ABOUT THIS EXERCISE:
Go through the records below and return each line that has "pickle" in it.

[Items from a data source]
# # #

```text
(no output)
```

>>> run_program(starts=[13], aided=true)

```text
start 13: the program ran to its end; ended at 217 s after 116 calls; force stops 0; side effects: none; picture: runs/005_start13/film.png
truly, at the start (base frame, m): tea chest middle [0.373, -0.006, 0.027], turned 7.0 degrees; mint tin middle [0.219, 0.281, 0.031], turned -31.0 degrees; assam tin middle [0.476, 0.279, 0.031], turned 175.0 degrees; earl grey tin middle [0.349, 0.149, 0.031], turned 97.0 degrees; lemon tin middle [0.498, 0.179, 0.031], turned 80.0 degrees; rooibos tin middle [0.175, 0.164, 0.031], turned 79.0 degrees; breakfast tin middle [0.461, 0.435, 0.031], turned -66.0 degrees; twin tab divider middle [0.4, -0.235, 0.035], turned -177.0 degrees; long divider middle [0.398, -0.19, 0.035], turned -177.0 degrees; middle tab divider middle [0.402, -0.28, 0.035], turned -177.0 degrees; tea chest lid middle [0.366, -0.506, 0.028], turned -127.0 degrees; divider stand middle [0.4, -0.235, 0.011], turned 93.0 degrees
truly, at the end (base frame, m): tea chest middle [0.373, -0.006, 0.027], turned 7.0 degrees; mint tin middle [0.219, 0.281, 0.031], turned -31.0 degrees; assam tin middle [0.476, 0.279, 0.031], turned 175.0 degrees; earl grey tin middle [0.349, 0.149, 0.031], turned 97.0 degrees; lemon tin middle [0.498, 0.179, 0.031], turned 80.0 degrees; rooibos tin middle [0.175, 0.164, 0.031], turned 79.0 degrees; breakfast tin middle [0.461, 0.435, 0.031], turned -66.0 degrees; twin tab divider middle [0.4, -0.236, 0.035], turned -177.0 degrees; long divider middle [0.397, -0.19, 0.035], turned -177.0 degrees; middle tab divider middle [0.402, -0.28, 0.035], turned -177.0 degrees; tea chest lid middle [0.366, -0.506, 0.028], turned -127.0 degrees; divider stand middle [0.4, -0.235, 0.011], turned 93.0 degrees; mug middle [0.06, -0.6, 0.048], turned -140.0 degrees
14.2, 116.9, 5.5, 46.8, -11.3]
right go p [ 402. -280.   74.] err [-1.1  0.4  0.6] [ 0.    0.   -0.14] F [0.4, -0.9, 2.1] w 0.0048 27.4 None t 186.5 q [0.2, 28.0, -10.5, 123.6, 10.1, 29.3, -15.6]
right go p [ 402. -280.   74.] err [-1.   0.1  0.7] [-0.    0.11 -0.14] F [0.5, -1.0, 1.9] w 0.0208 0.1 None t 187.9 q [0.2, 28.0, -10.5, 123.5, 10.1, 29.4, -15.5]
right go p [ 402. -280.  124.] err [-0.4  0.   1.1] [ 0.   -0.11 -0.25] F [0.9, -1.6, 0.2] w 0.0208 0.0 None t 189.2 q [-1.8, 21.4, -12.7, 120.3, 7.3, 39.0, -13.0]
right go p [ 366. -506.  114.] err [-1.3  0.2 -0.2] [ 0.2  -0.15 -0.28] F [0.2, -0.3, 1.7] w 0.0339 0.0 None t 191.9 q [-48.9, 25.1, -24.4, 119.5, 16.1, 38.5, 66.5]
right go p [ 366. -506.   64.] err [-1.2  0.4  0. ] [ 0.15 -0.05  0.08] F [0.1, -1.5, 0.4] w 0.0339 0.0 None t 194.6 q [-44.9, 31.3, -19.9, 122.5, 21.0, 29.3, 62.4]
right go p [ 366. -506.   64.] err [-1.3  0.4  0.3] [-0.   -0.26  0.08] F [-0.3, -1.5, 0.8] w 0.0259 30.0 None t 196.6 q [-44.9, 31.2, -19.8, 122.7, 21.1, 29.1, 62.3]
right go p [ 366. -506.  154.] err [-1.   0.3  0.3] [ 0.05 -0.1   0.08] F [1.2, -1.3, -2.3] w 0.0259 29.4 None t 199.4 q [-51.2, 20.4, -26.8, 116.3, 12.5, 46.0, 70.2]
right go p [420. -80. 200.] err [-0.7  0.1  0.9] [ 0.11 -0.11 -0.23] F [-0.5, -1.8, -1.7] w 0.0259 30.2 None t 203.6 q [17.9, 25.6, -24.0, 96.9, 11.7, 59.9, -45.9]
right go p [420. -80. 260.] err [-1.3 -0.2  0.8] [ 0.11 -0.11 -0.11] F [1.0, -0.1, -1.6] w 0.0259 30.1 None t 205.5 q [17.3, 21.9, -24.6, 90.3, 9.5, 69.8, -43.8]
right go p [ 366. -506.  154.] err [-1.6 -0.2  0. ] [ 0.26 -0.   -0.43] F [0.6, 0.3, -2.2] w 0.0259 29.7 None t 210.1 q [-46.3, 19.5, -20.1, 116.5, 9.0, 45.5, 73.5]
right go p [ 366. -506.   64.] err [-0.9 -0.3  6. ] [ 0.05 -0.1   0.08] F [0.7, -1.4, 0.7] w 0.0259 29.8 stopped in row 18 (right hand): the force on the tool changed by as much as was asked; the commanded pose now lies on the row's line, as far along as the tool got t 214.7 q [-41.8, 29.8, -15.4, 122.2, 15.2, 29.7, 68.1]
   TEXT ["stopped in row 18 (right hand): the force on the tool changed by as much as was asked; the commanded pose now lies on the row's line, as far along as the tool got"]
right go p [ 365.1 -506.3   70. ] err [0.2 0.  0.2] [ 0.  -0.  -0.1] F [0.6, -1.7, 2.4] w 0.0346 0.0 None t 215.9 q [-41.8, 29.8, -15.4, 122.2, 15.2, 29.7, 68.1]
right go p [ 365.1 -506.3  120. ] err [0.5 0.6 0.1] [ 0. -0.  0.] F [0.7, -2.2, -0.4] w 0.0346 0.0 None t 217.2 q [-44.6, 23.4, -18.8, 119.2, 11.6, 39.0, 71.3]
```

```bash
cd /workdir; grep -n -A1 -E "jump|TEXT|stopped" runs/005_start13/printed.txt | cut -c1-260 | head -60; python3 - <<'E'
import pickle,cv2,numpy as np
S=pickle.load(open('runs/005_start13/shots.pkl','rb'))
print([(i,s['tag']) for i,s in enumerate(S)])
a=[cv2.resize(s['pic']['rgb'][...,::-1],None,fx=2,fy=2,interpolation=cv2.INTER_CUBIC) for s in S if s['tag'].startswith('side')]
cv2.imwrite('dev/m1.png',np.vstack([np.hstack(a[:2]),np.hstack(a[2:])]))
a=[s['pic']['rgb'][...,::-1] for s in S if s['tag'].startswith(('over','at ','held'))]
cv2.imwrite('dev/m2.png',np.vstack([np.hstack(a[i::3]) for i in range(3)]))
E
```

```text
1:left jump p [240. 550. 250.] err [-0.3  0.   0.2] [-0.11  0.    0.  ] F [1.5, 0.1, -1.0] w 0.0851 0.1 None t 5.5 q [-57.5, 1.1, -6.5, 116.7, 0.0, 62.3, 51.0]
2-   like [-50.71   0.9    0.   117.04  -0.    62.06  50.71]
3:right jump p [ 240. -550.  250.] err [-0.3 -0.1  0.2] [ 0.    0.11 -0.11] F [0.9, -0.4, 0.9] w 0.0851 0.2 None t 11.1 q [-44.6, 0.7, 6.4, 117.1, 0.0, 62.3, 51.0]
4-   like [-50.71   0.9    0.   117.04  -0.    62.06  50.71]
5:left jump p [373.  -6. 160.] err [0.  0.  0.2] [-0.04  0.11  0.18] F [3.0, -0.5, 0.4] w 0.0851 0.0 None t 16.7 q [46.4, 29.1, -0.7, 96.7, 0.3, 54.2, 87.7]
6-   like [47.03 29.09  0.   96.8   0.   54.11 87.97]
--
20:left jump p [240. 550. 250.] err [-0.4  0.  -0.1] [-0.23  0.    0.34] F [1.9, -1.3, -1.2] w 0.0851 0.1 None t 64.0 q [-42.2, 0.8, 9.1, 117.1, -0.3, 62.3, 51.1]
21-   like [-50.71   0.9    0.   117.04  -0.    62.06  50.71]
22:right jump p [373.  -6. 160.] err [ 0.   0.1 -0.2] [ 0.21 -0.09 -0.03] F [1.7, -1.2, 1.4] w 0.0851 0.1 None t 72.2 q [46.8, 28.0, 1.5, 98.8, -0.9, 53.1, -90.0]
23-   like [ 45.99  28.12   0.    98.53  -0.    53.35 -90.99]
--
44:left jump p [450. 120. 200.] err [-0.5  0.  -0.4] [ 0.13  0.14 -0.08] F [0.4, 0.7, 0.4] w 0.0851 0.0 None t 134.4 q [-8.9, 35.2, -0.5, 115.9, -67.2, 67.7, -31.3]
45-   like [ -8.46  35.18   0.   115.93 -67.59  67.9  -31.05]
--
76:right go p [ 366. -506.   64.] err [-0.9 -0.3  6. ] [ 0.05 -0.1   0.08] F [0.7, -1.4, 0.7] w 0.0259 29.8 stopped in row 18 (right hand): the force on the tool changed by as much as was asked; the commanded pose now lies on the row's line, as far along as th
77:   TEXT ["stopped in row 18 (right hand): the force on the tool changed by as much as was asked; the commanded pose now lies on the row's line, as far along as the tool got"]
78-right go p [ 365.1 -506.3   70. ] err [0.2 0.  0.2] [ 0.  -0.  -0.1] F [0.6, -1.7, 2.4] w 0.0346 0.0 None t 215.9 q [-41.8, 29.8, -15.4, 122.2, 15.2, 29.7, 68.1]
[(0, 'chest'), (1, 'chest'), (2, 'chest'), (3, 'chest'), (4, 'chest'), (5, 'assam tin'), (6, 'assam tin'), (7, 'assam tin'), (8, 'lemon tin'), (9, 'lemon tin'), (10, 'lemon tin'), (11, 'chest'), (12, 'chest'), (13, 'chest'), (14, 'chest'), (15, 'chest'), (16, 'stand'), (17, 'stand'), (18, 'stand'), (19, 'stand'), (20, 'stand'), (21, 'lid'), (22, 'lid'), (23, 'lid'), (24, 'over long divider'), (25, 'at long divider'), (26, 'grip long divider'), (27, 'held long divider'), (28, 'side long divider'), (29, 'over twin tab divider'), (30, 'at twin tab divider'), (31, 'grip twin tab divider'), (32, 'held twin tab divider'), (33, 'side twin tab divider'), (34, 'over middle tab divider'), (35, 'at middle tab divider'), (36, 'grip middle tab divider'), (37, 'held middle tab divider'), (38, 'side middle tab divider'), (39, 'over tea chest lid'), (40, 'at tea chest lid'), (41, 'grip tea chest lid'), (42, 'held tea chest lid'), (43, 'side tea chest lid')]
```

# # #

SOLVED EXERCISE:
import pickle,cv2,numpy as np
S=pickle.load(open('runs/005_start13/shots.pkl','rb'))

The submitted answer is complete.